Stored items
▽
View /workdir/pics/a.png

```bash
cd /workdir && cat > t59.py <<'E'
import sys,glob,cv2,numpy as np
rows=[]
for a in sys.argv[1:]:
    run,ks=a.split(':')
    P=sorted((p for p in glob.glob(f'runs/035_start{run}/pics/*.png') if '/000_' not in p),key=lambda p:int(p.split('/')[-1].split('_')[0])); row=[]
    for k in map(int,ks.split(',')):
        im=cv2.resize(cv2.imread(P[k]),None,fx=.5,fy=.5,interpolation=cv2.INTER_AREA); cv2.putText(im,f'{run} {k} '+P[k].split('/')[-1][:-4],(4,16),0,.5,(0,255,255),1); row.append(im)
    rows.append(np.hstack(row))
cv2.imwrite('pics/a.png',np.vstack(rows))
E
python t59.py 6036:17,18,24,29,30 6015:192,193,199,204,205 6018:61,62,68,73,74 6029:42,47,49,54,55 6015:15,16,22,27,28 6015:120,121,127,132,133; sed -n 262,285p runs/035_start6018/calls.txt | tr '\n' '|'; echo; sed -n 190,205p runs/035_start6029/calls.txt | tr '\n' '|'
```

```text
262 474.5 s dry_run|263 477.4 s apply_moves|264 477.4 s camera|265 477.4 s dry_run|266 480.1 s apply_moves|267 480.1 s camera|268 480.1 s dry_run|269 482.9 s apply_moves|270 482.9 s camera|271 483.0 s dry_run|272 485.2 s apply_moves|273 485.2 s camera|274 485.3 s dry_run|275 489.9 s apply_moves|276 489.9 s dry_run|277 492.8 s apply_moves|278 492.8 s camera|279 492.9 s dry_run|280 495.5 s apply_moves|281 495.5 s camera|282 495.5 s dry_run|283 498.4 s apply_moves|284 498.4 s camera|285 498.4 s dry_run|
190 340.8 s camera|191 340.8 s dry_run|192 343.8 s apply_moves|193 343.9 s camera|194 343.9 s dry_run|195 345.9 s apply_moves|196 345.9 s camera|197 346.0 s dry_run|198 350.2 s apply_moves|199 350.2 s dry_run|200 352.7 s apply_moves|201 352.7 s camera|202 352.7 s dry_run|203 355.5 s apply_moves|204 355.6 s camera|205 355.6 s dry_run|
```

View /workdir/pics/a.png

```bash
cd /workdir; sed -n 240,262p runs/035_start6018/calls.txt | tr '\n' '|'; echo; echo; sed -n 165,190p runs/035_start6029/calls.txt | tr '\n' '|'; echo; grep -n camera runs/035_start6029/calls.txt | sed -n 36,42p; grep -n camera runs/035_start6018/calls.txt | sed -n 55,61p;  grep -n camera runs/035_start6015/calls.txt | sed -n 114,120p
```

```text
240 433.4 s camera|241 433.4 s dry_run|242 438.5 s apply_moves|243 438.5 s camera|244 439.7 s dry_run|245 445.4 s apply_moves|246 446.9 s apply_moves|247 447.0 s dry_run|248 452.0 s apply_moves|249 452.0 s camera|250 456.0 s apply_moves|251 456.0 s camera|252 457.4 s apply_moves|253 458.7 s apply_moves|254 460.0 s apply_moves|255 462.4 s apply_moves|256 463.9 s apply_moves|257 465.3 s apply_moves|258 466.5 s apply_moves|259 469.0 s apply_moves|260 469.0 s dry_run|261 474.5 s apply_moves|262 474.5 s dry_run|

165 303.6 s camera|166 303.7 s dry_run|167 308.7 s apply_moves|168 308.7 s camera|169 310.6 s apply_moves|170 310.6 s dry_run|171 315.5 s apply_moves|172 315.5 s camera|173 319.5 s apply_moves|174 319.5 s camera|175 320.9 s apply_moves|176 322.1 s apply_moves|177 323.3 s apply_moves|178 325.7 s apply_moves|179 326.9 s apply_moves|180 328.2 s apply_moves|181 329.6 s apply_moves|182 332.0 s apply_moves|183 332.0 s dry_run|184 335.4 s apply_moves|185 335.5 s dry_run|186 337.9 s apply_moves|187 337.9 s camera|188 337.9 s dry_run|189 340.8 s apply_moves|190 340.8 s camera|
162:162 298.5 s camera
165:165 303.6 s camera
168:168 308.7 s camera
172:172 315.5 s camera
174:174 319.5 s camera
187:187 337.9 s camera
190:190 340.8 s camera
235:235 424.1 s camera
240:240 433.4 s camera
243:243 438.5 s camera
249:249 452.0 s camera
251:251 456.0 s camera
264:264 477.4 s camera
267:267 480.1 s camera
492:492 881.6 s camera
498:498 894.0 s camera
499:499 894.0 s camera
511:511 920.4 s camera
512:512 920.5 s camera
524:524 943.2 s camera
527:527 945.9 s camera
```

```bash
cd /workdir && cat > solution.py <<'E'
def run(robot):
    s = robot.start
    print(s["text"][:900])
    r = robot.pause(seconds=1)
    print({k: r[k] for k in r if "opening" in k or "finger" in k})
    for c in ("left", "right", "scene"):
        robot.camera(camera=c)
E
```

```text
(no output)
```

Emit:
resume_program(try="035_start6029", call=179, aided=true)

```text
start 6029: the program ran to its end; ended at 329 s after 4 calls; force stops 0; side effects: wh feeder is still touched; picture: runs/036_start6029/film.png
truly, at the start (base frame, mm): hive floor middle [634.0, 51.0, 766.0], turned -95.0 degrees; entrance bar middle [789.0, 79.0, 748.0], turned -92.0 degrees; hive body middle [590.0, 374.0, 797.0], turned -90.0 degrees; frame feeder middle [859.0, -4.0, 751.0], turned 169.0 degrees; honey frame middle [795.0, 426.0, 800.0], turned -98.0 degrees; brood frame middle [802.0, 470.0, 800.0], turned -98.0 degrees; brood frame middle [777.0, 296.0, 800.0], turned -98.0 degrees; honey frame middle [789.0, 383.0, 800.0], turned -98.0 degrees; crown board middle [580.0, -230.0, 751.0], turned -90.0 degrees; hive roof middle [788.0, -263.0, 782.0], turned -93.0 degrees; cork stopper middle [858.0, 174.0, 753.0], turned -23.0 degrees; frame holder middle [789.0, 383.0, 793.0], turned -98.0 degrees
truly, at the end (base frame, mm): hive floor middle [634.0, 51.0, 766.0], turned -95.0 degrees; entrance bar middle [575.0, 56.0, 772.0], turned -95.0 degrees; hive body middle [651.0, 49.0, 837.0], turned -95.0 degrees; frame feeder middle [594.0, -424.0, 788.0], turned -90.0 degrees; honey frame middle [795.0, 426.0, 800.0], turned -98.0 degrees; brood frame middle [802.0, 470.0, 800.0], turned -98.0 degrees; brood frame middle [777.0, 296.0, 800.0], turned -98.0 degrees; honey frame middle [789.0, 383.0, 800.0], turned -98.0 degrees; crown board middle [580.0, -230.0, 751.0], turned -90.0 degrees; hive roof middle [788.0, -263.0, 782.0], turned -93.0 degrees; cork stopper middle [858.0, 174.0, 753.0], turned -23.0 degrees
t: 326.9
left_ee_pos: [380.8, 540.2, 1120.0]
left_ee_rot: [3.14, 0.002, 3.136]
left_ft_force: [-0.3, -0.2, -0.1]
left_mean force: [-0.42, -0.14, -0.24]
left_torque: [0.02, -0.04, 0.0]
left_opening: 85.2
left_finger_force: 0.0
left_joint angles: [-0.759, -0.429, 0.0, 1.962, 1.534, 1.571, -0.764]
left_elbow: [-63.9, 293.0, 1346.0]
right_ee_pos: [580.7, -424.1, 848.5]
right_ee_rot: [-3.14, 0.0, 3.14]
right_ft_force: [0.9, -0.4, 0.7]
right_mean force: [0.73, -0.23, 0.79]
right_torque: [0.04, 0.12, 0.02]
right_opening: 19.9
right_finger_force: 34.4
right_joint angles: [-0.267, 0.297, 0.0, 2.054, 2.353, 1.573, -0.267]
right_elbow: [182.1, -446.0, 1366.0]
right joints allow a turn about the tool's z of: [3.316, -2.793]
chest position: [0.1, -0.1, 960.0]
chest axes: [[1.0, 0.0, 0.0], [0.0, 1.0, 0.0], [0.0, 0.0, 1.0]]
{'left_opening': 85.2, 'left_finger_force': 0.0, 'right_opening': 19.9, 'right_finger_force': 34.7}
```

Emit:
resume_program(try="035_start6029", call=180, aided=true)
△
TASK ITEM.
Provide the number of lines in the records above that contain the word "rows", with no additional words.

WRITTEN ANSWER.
3